Warrants Are Future Selling Pressure for VVV, but the Timing Is Calculated by the Founder as “Harmless”
For token holders, those 5 million warrants are a problem that can’t be avoided. They represent potential future additional issuance. Once exercised, they become new circulating supply, i.e., sell pressure.
Based on Voorhees’ estimates, if investors fully exercise, starting from about one year from now, about 6,000 VVV enter the market per day. This is roughly equivalent to 0.2% of the current daily trading volume. At this scale, it isn’t large relative to market depth. For the portion of warrants that are not exercised, the corresponding tokens continue to stay on Venice’s balance sheet and do not enter circulation.
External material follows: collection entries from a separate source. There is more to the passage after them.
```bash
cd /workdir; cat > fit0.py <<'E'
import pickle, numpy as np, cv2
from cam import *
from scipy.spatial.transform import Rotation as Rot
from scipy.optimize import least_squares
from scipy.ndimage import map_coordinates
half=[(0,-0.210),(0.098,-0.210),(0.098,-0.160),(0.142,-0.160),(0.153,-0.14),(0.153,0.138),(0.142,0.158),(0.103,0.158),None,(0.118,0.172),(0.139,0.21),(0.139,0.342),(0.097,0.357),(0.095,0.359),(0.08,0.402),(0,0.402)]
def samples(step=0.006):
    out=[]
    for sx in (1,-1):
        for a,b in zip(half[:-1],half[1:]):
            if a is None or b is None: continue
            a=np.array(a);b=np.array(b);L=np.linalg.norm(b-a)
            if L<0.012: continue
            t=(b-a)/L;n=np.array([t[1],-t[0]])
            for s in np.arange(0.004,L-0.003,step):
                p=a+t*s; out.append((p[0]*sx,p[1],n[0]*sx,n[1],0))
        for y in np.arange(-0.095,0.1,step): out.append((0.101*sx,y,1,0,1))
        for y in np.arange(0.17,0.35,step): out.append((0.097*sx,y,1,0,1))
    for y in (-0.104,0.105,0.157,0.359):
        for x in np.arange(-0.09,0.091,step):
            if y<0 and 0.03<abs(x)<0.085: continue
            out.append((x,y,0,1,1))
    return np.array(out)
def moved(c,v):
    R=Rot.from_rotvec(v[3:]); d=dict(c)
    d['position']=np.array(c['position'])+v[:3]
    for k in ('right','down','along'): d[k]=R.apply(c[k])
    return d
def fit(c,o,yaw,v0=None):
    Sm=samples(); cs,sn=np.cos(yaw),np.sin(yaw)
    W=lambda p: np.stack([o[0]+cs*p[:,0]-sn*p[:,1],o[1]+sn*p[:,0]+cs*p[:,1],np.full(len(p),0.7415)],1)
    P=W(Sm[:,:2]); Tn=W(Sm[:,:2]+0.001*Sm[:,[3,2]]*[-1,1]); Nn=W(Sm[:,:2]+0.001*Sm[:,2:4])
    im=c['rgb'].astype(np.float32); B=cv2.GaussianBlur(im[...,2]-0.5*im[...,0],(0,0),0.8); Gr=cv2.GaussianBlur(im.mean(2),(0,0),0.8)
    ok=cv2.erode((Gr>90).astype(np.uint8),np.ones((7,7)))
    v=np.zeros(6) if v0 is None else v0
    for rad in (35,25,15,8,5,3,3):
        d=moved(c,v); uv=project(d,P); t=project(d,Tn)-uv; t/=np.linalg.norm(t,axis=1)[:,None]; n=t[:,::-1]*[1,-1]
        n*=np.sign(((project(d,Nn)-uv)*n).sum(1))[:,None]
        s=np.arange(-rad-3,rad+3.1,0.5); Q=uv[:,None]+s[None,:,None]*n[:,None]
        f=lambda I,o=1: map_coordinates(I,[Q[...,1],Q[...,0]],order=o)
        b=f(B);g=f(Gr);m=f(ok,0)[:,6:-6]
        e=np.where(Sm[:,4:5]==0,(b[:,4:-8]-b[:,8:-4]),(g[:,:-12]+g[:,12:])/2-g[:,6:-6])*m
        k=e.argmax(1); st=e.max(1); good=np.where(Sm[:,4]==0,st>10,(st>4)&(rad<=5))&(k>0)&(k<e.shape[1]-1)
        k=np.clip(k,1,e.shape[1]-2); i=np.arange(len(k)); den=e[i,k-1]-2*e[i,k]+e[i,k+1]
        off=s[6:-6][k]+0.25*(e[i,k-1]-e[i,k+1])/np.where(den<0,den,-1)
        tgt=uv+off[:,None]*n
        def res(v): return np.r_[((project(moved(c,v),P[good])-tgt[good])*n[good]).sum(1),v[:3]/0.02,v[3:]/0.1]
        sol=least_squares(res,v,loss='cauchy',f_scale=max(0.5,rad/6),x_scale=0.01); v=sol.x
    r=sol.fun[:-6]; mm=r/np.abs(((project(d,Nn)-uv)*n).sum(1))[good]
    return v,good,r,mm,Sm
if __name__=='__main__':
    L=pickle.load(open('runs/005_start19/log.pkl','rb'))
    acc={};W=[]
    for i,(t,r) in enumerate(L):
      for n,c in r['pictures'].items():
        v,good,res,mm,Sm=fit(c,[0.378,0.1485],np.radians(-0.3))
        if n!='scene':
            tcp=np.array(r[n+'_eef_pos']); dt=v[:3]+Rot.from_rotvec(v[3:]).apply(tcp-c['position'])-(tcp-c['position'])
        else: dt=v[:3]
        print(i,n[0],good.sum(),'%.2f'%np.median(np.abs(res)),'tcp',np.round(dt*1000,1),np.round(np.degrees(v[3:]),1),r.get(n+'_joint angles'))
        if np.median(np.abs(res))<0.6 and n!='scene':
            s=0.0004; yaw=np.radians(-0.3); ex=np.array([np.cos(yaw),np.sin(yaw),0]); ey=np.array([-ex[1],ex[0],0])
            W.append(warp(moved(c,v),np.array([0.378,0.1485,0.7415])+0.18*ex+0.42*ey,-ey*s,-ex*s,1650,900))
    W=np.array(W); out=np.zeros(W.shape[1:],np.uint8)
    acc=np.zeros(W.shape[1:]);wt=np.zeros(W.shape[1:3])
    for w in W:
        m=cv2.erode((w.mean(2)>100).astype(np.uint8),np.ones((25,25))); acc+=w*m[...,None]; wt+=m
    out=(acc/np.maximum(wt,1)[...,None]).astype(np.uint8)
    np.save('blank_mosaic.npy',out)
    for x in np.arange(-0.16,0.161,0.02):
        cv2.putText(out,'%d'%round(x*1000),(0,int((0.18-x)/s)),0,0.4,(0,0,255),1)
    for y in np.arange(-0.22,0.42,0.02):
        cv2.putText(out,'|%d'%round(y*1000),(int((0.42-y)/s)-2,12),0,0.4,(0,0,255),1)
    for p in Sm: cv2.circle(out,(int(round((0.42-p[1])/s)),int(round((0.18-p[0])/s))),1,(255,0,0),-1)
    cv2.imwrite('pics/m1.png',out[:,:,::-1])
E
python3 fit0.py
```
On the token strategy side, Venice says it will keep its approach unchanged: continuing to use part of its revenue to repurchase and burn VVV, while gradually reducing token issuance. Burning reduces supply, while warrants increase potential supply—two forces moving in opposite directions. Which direction VVV’s net supply moves depends on whether the intensity of repurchase and burn can outweigh warrant unlocks and regular issuance. This is the core variable token holders will need to watch next, more worth tracking than the fundraising itself.
One more reminder: the figures of “6,000 tokens per day, representing 0.2% of daily trading volume” come from Voorhees’ own calculations. They are self-reported by the funding party. Shenchao has no independent data to cross-verify, so readers should treat them as reference points rather than definitive conclusions.
Putting the Money Toward Building Its Own Compute Power: Pointing to GPUs and the First Data Center
According to the founder, the purpose of this round of financing is to build compute power infrastructure in-house, including Venice’s first data center, to reduce reliance on rented GPUs.
His logic is that in an “impending resource crunch,” building in-house compute power can lock in capacity and improve gross margins—thereby making it possible for “larger-scale VVV burns.”
In other words, in-house compute power lowers costs and increases profits, and then profits are used to repurchase and burn VVV. Beyond compute power, Venice also plans to use this funding to enter new markets, acquire businesses with “synergistic effects,” hire people, and expand its customer base.
On the product side, Venice positions itself as a privacy- and anti-censorship alternative to ChatGPT, claiming that it does not store users’ prompts on its own systems. Requests are encrypted and then forwarded via external proxies, and paid subscriptions also offer end-to-end encryption. The platform says it has integrated more than 200 AI models, including self-hosted open-source models and closed-source models such as OpenAI and Anthropic that are called anonymously via API. In addition to VVV, Venice also has a DIEM token: users stake VVV to receive sVVV, then lock a portion of sVVV to mint DIEM. Each DIEM corresponds to a platform API quota worth $1 that never expires.